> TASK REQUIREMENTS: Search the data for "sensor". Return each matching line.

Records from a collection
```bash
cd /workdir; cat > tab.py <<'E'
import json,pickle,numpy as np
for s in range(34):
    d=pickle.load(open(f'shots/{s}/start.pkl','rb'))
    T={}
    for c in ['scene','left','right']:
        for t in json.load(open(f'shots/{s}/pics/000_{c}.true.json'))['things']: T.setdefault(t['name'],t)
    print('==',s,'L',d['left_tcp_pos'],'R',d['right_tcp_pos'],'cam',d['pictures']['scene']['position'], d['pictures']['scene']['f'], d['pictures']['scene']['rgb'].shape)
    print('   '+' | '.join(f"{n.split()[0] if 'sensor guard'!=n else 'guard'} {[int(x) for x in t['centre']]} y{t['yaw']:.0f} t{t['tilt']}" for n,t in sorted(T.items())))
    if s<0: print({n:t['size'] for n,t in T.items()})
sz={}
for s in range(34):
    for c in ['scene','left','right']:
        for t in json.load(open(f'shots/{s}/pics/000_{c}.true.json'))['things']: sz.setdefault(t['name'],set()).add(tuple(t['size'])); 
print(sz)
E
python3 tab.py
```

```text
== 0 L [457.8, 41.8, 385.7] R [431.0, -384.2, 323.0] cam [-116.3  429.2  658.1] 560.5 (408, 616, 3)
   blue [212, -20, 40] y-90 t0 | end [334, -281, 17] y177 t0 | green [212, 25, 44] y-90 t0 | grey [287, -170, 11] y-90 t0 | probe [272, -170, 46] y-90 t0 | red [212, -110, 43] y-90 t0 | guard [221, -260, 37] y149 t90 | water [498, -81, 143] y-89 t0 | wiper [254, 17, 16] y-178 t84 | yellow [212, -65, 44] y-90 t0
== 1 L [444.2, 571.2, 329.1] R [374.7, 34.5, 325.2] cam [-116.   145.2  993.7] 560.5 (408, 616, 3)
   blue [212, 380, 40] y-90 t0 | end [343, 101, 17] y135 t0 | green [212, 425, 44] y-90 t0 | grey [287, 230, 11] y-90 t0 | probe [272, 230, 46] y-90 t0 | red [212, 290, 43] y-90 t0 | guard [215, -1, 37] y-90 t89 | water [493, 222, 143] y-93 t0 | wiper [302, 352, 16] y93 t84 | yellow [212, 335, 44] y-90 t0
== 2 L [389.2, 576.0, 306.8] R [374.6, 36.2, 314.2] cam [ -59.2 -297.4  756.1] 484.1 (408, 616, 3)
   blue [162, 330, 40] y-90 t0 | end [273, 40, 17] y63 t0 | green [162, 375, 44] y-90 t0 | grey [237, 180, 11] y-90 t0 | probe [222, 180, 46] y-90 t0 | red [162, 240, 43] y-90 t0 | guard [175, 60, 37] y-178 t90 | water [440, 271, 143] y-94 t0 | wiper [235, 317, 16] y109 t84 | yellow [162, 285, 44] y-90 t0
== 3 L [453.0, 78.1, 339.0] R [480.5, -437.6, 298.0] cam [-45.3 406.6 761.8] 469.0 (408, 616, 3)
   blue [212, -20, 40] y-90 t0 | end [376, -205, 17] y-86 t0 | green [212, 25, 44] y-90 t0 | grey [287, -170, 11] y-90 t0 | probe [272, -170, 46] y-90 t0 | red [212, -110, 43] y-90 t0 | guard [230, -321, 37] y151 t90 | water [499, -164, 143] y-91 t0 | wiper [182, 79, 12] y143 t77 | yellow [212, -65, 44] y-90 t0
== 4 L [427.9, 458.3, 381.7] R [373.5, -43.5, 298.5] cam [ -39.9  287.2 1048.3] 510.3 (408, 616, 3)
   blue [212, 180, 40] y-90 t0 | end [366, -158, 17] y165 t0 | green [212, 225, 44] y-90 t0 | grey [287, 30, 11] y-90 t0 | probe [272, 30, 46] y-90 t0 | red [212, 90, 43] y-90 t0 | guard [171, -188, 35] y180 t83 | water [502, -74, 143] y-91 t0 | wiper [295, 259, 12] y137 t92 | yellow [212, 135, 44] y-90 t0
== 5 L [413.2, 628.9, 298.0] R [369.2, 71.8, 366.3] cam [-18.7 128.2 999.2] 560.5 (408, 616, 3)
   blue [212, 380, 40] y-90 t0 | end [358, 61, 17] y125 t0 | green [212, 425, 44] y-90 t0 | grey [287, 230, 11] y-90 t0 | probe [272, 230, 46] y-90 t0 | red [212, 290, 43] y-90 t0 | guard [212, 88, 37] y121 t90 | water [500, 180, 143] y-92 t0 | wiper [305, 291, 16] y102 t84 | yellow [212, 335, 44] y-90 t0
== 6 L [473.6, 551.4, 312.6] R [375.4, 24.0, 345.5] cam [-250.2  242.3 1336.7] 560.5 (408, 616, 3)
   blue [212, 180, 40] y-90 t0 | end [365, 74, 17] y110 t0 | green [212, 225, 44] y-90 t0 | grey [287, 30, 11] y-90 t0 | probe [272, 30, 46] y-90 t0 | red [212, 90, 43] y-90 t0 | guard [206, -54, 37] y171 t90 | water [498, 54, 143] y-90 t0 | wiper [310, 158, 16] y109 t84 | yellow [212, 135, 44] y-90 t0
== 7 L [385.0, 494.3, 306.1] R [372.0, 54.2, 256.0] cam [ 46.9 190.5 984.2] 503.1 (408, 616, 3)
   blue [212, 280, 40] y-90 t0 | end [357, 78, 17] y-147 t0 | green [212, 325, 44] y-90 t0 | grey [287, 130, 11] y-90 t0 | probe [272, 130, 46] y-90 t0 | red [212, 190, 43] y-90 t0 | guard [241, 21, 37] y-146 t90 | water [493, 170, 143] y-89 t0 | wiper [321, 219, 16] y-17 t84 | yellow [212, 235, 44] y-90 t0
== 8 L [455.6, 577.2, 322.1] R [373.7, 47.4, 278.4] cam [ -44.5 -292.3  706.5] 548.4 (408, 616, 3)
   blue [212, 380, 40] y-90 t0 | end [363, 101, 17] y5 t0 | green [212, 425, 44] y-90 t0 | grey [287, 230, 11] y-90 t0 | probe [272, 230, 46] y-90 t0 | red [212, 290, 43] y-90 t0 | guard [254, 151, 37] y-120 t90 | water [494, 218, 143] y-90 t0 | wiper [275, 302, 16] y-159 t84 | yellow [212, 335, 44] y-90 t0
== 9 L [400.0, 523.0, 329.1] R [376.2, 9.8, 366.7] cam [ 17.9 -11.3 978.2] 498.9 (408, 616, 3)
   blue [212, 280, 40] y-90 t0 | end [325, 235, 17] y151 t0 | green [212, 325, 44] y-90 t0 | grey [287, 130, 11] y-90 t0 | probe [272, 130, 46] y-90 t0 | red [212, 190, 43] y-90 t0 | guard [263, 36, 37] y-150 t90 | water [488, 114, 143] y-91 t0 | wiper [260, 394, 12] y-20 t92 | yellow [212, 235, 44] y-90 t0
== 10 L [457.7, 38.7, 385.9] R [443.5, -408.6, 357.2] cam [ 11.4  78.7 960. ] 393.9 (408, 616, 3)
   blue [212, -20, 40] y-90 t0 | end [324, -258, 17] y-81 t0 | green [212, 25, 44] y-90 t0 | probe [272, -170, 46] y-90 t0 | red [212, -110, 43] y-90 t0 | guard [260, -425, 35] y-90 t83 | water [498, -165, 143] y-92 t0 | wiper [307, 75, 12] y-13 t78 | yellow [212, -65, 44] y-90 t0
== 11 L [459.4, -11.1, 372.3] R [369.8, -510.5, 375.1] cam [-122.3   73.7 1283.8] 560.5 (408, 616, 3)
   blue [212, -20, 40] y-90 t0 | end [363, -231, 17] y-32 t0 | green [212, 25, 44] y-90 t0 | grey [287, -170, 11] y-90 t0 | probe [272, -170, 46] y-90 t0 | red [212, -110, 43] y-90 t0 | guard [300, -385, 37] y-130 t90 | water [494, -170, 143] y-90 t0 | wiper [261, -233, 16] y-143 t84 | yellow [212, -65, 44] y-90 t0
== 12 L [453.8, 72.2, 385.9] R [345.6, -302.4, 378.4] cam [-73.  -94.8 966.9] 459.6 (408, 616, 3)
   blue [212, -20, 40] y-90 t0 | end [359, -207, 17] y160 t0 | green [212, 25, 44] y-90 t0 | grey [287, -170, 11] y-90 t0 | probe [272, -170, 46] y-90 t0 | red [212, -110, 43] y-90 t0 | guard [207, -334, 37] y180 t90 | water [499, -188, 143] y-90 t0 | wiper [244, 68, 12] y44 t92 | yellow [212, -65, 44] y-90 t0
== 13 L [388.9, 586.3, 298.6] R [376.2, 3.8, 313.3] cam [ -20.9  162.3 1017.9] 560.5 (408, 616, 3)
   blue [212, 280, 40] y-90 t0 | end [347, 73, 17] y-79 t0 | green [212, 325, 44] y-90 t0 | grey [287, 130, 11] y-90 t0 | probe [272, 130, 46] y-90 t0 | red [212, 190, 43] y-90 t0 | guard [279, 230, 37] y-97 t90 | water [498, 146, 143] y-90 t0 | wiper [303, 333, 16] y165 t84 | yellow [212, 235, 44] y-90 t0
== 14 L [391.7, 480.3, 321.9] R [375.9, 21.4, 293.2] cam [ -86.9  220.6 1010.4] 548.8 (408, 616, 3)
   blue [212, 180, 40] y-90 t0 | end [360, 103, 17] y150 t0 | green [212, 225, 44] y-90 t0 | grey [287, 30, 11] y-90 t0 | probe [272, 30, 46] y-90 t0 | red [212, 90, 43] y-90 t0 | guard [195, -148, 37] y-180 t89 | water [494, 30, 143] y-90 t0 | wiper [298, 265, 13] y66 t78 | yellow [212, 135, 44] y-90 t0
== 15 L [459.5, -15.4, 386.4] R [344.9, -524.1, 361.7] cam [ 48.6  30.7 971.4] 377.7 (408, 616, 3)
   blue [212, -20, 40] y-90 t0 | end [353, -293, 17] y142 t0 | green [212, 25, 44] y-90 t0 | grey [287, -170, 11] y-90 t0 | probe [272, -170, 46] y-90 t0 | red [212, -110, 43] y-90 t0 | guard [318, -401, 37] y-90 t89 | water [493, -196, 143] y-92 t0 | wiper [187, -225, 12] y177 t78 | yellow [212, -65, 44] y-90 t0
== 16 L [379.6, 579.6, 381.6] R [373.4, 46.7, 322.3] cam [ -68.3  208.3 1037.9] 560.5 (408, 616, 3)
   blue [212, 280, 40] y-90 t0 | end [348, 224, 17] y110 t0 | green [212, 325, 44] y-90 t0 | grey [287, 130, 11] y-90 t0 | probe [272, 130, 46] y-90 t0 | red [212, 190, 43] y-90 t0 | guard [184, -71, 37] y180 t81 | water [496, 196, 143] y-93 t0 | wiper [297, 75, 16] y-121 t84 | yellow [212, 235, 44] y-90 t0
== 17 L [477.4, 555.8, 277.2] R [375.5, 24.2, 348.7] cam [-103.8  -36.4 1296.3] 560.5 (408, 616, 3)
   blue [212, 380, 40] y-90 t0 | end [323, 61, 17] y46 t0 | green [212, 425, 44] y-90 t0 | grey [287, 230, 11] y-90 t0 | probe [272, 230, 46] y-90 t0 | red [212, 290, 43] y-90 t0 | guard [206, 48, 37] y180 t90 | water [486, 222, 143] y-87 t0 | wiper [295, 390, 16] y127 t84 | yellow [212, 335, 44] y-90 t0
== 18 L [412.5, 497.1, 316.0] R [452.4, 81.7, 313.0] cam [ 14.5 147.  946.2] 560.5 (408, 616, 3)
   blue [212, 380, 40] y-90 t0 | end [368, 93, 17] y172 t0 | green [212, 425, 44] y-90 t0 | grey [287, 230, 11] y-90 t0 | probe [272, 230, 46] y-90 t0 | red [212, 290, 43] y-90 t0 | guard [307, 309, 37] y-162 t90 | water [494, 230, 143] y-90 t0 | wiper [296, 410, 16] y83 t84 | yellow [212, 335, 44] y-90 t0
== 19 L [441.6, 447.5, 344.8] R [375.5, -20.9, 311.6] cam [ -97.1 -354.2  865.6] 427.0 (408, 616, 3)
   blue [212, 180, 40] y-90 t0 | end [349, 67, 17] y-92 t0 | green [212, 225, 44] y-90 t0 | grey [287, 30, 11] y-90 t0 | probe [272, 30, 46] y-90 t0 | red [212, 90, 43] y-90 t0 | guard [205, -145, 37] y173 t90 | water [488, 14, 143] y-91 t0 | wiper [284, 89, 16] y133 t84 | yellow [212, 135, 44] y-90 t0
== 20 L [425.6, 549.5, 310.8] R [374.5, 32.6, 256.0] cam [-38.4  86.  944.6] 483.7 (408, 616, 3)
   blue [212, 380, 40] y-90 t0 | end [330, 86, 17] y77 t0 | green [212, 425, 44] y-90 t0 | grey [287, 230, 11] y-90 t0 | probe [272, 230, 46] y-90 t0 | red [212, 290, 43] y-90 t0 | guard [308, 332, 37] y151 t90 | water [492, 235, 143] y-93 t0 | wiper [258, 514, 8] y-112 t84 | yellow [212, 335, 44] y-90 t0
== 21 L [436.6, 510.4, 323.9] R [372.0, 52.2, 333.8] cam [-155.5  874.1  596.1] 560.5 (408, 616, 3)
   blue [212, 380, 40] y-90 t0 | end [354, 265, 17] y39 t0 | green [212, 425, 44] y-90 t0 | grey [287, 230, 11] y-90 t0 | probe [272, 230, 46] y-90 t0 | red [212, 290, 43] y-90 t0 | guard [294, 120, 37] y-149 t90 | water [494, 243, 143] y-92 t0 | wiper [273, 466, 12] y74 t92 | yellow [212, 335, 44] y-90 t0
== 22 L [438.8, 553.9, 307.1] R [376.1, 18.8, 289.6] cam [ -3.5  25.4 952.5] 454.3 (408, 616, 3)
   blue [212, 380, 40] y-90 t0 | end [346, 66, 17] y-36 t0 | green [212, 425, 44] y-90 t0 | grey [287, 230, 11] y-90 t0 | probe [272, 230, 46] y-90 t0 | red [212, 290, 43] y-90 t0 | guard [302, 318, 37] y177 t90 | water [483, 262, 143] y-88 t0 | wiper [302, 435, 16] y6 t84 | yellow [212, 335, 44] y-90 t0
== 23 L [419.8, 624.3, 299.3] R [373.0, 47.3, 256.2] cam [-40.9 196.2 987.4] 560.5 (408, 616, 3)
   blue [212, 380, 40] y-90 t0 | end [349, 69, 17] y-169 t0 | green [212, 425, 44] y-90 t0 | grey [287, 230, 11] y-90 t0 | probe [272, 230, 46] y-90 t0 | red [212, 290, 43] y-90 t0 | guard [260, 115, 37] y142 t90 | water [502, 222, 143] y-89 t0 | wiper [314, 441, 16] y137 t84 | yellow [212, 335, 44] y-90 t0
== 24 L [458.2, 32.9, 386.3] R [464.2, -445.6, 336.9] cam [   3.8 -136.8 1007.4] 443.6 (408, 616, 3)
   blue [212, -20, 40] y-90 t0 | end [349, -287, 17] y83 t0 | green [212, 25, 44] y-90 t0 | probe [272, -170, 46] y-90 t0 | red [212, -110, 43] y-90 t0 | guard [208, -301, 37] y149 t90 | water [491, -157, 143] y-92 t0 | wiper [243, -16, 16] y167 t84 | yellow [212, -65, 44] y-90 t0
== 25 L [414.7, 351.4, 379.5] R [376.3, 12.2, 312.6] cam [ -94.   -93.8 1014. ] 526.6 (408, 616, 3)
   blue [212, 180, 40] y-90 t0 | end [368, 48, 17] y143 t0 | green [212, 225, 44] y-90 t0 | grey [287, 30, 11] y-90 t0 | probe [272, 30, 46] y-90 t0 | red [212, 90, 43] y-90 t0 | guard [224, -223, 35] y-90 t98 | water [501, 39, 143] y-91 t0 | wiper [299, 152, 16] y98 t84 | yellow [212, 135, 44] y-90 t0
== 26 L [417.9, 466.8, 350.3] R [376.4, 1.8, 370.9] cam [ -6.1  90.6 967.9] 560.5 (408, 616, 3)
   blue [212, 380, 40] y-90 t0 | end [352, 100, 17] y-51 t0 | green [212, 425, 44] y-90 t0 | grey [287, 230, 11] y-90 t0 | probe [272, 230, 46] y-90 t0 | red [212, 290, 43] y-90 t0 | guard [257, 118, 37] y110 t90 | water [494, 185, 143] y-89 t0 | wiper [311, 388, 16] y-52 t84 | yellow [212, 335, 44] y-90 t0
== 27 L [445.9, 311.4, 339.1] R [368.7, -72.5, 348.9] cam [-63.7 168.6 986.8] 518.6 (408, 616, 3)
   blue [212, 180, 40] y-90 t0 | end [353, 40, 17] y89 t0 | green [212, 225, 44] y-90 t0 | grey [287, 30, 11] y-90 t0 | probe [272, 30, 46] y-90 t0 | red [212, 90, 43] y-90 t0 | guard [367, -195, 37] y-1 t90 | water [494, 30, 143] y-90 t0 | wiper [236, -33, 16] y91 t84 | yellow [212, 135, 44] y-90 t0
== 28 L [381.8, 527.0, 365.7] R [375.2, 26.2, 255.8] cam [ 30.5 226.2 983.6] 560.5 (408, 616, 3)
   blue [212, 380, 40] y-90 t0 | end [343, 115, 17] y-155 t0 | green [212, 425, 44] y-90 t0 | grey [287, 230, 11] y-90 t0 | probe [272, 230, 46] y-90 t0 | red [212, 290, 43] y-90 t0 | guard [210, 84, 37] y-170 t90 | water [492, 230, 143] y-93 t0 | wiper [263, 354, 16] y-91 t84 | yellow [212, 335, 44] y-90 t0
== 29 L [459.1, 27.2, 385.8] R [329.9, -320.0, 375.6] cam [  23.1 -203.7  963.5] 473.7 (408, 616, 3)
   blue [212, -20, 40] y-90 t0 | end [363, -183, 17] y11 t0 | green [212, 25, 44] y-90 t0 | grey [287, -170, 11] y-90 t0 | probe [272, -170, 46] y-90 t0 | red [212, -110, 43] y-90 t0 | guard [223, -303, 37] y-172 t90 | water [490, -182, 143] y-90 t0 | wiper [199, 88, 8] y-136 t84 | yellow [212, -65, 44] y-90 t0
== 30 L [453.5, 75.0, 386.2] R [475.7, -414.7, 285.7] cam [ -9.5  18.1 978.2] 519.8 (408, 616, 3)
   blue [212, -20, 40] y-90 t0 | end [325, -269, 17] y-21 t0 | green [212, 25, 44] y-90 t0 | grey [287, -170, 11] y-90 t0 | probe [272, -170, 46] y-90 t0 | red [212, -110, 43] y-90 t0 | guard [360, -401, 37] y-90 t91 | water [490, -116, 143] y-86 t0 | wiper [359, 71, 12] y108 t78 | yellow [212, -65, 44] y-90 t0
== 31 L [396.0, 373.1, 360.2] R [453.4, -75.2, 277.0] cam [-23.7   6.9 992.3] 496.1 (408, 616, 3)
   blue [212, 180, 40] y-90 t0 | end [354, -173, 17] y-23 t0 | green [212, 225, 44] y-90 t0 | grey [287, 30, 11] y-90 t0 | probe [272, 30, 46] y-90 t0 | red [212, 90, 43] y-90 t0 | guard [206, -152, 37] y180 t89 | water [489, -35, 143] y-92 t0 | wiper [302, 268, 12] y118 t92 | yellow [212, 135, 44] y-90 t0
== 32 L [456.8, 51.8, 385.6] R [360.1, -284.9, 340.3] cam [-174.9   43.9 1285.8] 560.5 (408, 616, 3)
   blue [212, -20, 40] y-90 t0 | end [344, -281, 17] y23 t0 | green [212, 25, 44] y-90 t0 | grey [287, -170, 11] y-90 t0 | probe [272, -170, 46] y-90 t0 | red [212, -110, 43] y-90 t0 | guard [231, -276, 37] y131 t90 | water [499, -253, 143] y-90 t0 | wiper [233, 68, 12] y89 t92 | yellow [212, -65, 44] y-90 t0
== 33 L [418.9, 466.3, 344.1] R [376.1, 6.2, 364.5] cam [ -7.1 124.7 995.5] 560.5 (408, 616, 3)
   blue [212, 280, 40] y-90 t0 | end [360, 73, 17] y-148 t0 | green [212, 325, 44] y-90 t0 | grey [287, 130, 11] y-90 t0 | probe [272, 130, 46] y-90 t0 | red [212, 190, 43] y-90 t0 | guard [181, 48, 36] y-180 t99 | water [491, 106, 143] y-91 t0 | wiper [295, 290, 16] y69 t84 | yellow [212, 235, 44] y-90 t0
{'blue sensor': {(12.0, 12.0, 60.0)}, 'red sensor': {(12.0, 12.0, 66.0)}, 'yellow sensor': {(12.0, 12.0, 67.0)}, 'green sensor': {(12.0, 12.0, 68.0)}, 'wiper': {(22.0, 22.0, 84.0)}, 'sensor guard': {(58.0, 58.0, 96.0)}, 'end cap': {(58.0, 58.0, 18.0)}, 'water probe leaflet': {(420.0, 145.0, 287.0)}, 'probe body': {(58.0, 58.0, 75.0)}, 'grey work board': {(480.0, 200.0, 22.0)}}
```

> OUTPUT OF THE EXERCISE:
    print('   '+' | '.join(f"{n.split()[0] if 'sensor guard'!=n else 'guard'} {[int(x) for x in t['centre']]} y{t['yaw']:.0f} t{t['tilt']}" for n,t in sorted(T.items())))
{'blue sensor': {(12.0, 12.0, 60.0)}, 'red sensor': {(12.0, 12.0, 66.0)}, 'yellow sensor': {(12.0, 12.0, 67.0)}, 'green sensor': {(12.0, 12.0, 68.0)}, 'wiper': {(22.0, 22.0, 84.0)}, 'sensor guard': {(58.0, 58.0, 96.0)}, 'end cap': {(58.0, 58.0, 18.0)}, 'water probe leaflet': {(420.0, 145.0, 287.0)}, 'probe body': {(58.0, 58.0, 75.0)}, 'grey work board': {(480.0, 200.0, 22.0)}}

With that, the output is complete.